En sık görülen başağrısı, gerilim tipi

Ümraniye Hisar Intercontinental Hospital’dan Prof. Dr. Safiye Bilgin, gerilim tipi baş ağrısının en sık görülen baş ağrısı tipi olduğunu belirterek, ‘’Hastalar genelde bu ağrılarının migren olduğunu düşünürler.

Migren ile gerilim ağrısının bazı farklılıkları vardır. Migrenli hasta sessiz bir yerde yatmak ister, gerilim ağrısı olanlar ise gezmek ve dolaşmak isterler’’ dedi.

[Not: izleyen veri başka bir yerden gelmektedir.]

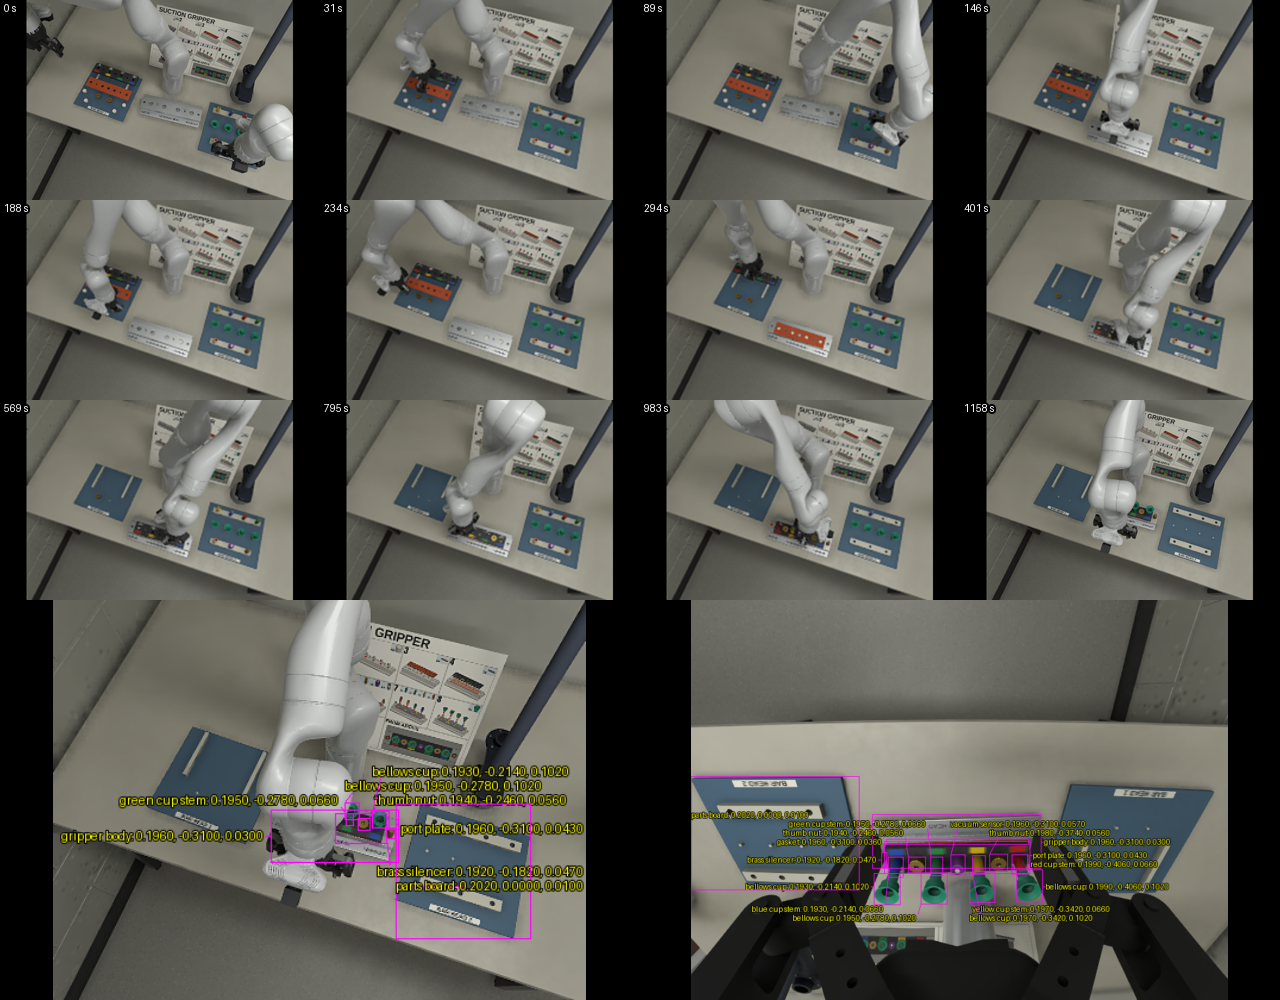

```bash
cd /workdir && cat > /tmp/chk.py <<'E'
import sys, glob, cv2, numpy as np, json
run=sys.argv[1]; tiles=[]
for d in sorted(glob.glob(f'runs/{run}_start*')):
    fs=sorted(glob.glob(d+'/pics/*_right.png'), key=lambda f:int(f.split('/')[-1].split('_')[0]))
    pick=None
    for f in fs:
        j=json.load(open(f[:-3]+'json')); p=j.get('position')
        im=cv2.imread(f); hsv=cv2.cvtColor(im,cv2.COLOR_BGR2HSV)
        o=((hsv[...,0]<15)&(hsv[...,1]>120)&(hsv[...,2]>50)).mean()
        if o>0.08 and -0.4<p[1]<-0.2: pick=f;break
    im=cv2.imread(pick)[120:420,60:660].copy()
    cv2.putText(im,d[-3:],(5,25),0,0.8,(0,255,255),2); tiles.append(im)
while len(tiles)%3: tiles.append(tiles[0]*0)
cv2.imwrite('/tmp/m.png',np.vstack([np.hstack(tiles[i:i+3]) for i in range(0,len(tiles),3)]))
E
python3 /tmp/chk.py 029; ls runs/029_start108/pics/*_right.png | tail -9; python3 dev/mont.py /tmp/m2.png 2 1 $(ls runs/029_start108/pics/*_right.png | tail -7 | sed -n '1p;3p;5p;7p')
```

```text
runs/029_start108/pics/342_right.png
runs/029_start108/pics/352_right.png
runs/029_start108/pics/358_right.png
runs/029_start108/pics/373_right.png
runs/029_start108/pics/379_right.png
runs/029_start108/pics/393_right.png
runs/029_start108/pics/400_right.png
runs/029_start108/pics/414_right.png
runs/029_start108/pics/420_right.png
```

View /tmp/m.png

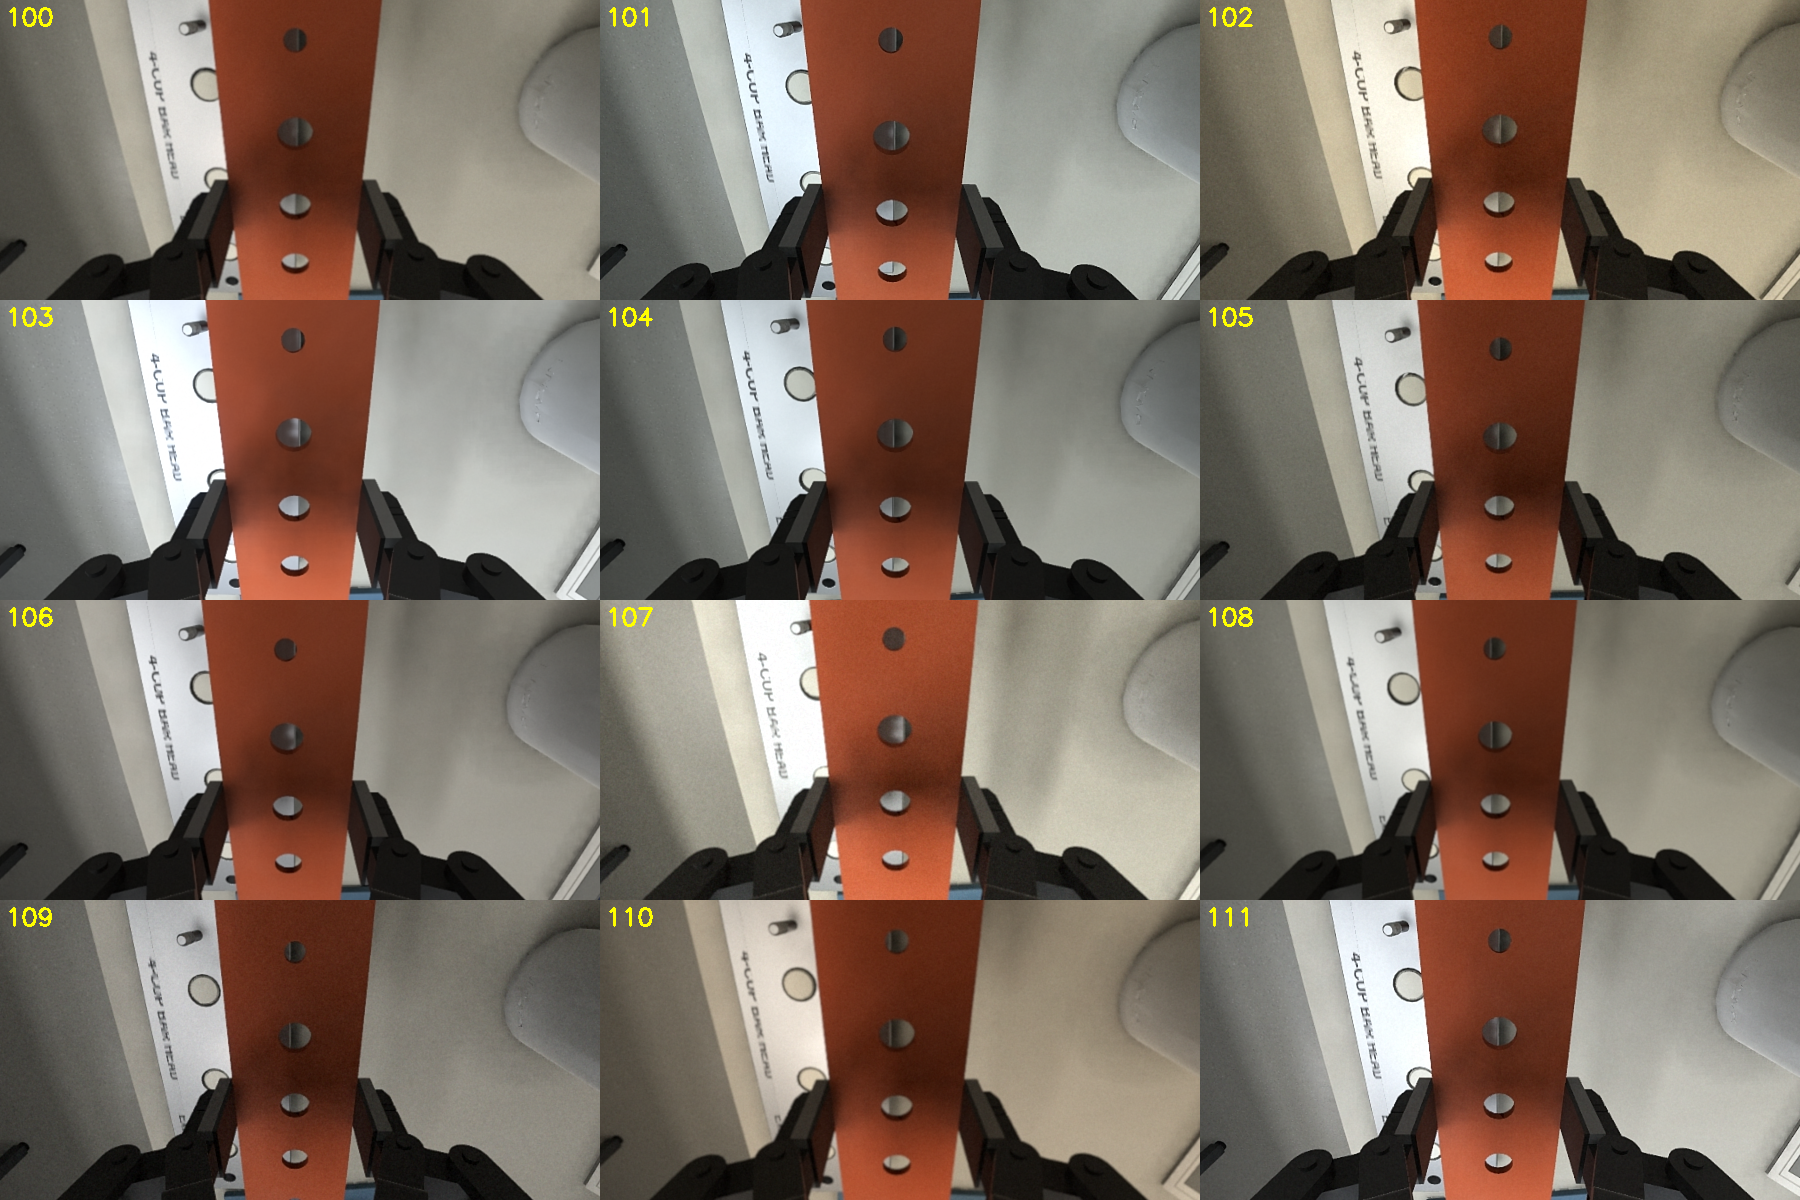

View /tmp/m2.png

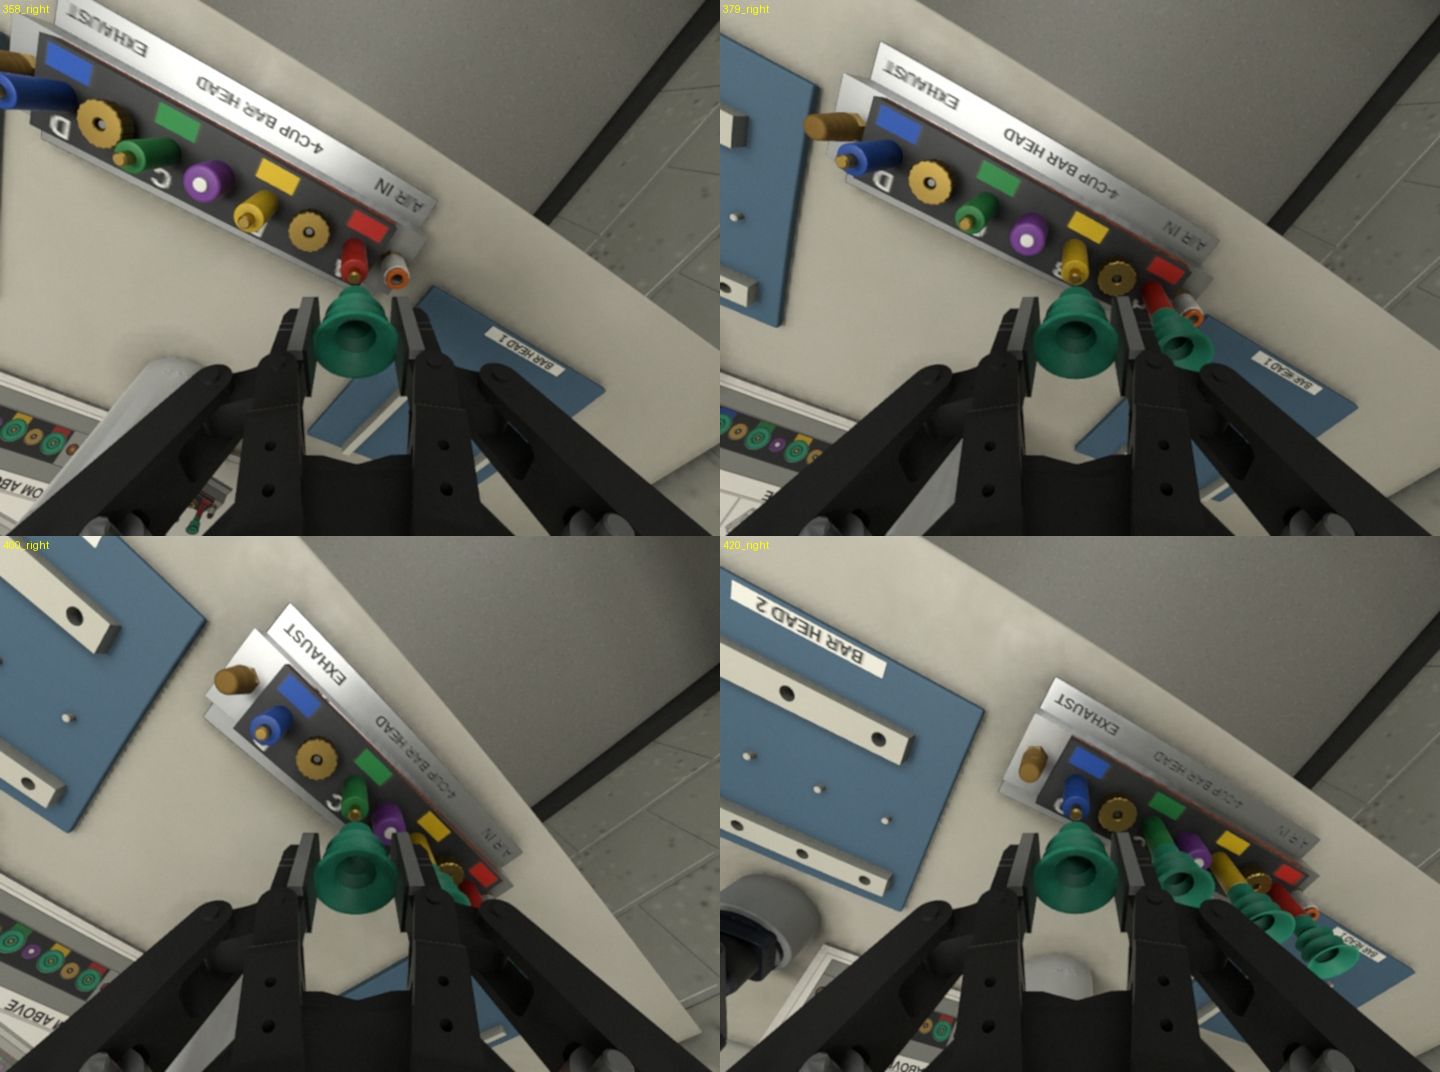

Prof. Dr. Bilgin, baş ağrısı olduğunda mutlaka doktora başvurulması gerektiğini dile getirerek, ağrının bir hastalığın belirtisi olduğunu, bu ağrıların sebebinin ortaya konulması ve tedavi edilmesi gerektiğini kaydetti. ‘’Gerilim tipi baş ağrısı en sık görülen baş ağrısı tipidir’’ diyen Bilgin, bunun, kişinin çevresel faktörlerinin değişmesi, ailevî ve ekonomik zorluklar, yoğun çalışma ve sorumluluk artışı gibi yaşamındaki değişiklikler sebebiyle yüz, baş ve boyun kaslarının sürekli gerilmesi sonucu gelişen baş ağrısı olduğunu anlattı. Ayrıca stres, uzun süre aynı pozisyonda oturmak, depresyon ve darbe almanın da bu tip ağrılara yol açabildiğini dile getiren Bilgin, şöyle devam etti: ‘’Hastalar genelde bu ağrılarının migren olduğunu düşünürler. Migren ile gerilim ağrısının bazı farklılıkları vardır. Migrenli hasta sessiz bir yerde yatmak ister, gerilim ağrısı olanlar ise gezmek ve dolaşmak isterler. Ağrı, başta yaygındır ve gün içinde artar, saatlerce sürer. Migrende ağrı öncesi hissedilen, görme bozuklukları ve diğer belirtiler gerilim ağrısında görülmez. Baş, boyun ve omuz bölgesi kaslarına basınç uygulandığında yavaşlayan ağrılar gelişir. Baş bölgesinde hissedilen ağrı basınç şeklinde, özellikle boyundan başlayarak başın tepesine doğru yükselerek devam eder. Baş ağrısı dışında başta yanma hissi, keçeleşme, dokunma ile hassasiyet gibi bulgular da gelişir. Uykusuzluk, dikkat azlığı, bulantı veya kusma görülebilir.’’

Bazen migren ve gerilim tipi baş ağrısının birlikte görülebileceğini de ifade eden Bilgin, ‘’Gerilim tipi baş ağrısının tedavisinde ağrı kesiciler, kas gevşeticiler ve antidepresan ilâçlar (depresyon için kullanılan ilâçlar) oldukça etkilidir. İlâç dışı yöntemler de tedavide sıklıkla kullanılmaya başlanmıştır. Bunlar gevşeme eğitimi verilmesi, ilâçlara ve gevşemeye dirençli hastalar da baş, boyun ve omuzda tetikleyici noktalara enjeksiyon yapılarak kasların gevşetilmesi olarak sayılabilir’’ uyarısında bulundu.